Attwell & Laughlin (2001) calculate rat neocortex to use 40 umol of ATP per gram per minute. The average human brain is 1500 grams, about half of which is gray matter (ref ). And ATP is converted to energy at 30.5 kJoule/mol (ref), yielding a human energy wattage for human gray matter of
40 umol * (1 min/60 sec) * 30.5 kJ/min * 1500/2 = 15.2 J/sec = 15.2 W
This is perfectly reasonable, given that a human at rest uses 60-100 W and the brain uses about 20% of that.
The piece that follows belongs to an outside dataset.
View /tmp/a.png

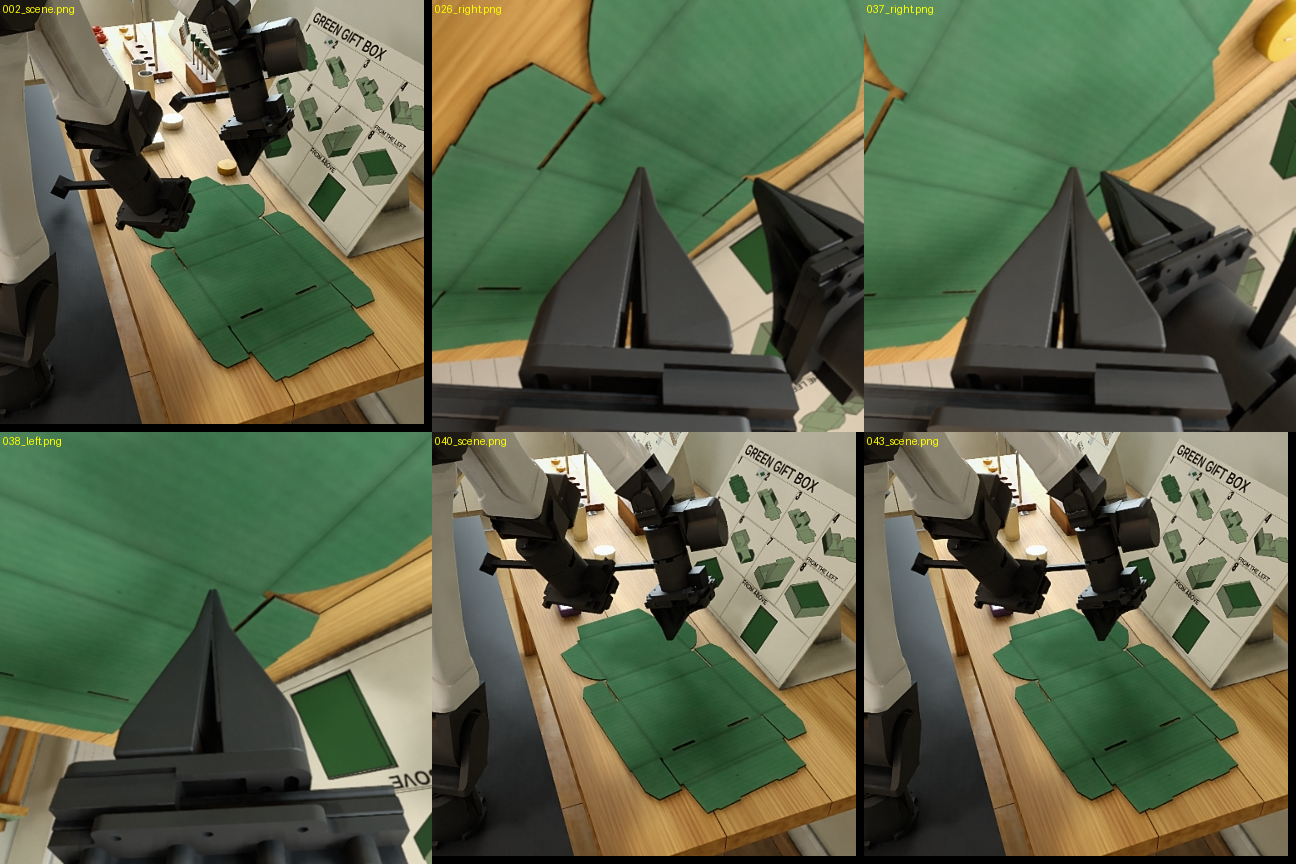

The actual number will be somewhat smaller, since rats have a higher density of neurons (cells/gram) than humans. But on the other hand, human cells are therefore bigger and have more membrane area and synapses per cell to consume energy... so that larger-area effect partially cancels the lower-cell-density effect.
Peter Lennie (2003) uses the Attwell & Laughlin calculations to extrapolate to humans, by tweaking the average size and density of neurons, their synaptic effects, larger brains, etc., along with measured energy use by human cortex. He has lots of unimportant calculations about the fractions of neurons which could be "active" under various circumstances, but the important result of the paper is encapsulated in a single pair of numbers: that a probable average spike rate is 0.16 Hz (once per seven seconds!), and a maximum of 1 Hz.
My conclusion: Average spike rates in monkeys and humans must be in the sub-1-Hz regime. And physiologists ought to measure the average spontaneous activity of the cells they choose for recording, to ensure that the chosen cells are representative of typical cortical cells.